Through collaborations both within Freie Universität Berlin and with international partners, the Digital Interview Collections team contributes to a wide range of externally funded research projects in oral history, memory culture, educational research, research data management, and digital humanities. Partnerships span institutions in the United States, Russia, Poland, the Czech Republic, Greece, the Netherlands, and Spain, among others.

The team actively organizes workshops and conferences and disseminates its findings through international presentations and publications. Current research priorities include the DFG-funded infrastructure project Oral-History.Digital and participation in Germany’s National Research Data Infrastructure (NFDI) consortia 4Memory and Text+ .

Publications

The Digital Interview Collections team publishes on oral history, audiovisual research data, research and learning environments, history education, National Socialism, and related topics. Their findings are actively discussed at conferences and workshops.

Oral-History.Digital

“Oral-History.Digital” is an infrastructure for scholarly collections of audiovisually recorded narrative interviews. The interview portal and research environment allows cross-collection search, annotation, analysis and quotation over 5000+ interviews from 50+ institutions. The curation environment supports interview projects in archiving, indexing and giving controlled access according to the FAIR principles.

Participating in "NFDI 4Memory"

Freie Universität Berlin is a member of the 4Memory historical consortium of the German National Research Data Infrastructure (NFDI). The Digital Interview Collections address the needs of oral history in all five task areas. In particular, they contribute the infrastructure Oral-History.Digital and are developing the Oral-History.Literacy digital handbook.

Oral-History | Literacy

As part of its involvement in the NFDI4Memory consortium, the Digital Interview Collections team is developing the Oral History | Literacy information portal.

Oral History | Literacy is an online compendium aimed at researchers, teachers and students alike, bringing together knowledge that was previously scattered regarding the production, cataloguing, preservation and secondary use of oral history interviews.

Open.Oral-History

The DFG-funded pilot project Open.Oral-History: Recommendations and Tools for Risk Assessment, Anonymization, and Provision of Legally Protected and Ethically Sensitive Audiovisual Interviews (2025–2027) is conducted in collaboration with the Institute for Biographical Research at FernUniversität Hagen.
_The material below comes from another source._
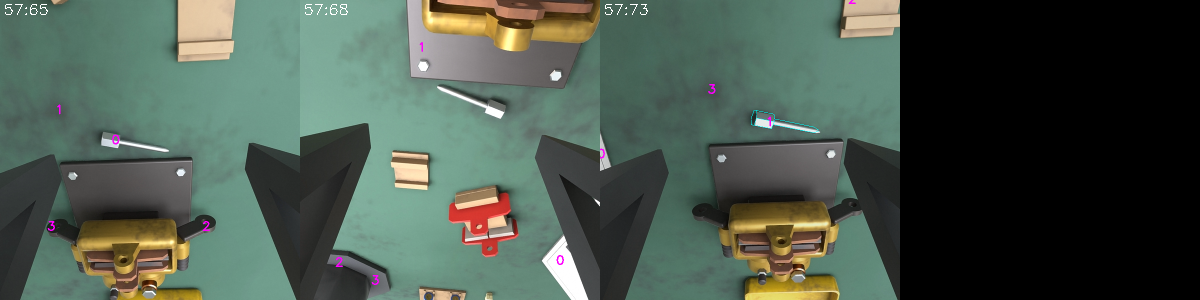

It addresses the ethical and legal challenges of biographical-narrative interviews by developing guidelines and risk assessments in partnership with legal experts. Building on this foundation, the project creates an AI-supported anonymization process to enable the safe reuse of sensitive audiovisual sources.

ASR4Memory

The ASR4Memory project has developed an innovative tool for the research community that automatically transcribes audiovisual research data in historical contexts. The tool uses AI technology to support a wide range of languages and source materials, making it easier to process, analyze, and preserve historical audiovisual resources for research, reuse, and long-term archiving. The project was funded by the German National Research Data Infrastructure (NFDI 4Memory).

Audio-Visual.Digital

The “Sharing Multimodal Data” project conceptualizes the infrastructure “Audio-Visual.Digital” for audiovisual research data from the humanities and social sciences. In collaboration with researchers at Charité, Technical and Humboldt University, it develops a prototype based on the interview portal "Oral-History.Digital". The project funded by Berlin University Alliance (BUA) aims at sharing resources in a joint research space in Berlin.

Text+ohd

The project “Text+ Interfaces to the Interview Collections in Oral-History.Digital (Text+oh.d),” completed in 2025, made interview collections developed in historical research projects accessible via the Text+ infrastructure.

Through the development of interfaces and the standards-compliant transformation of transcripts within the cross-collection interview portal Oral-History.Digital, extensive corpora of everyday spoken language have been made available for reuse by text- and language-based research communities. On the one hand, metadata from interview archives and collections are now cataloged in the Text+ Registry, harvested through an OAI-PMH interface; on the other hand, researchers with appropriate access permissions can now download transcripts of interviews lasting several hours in ISO-compliant TEI files.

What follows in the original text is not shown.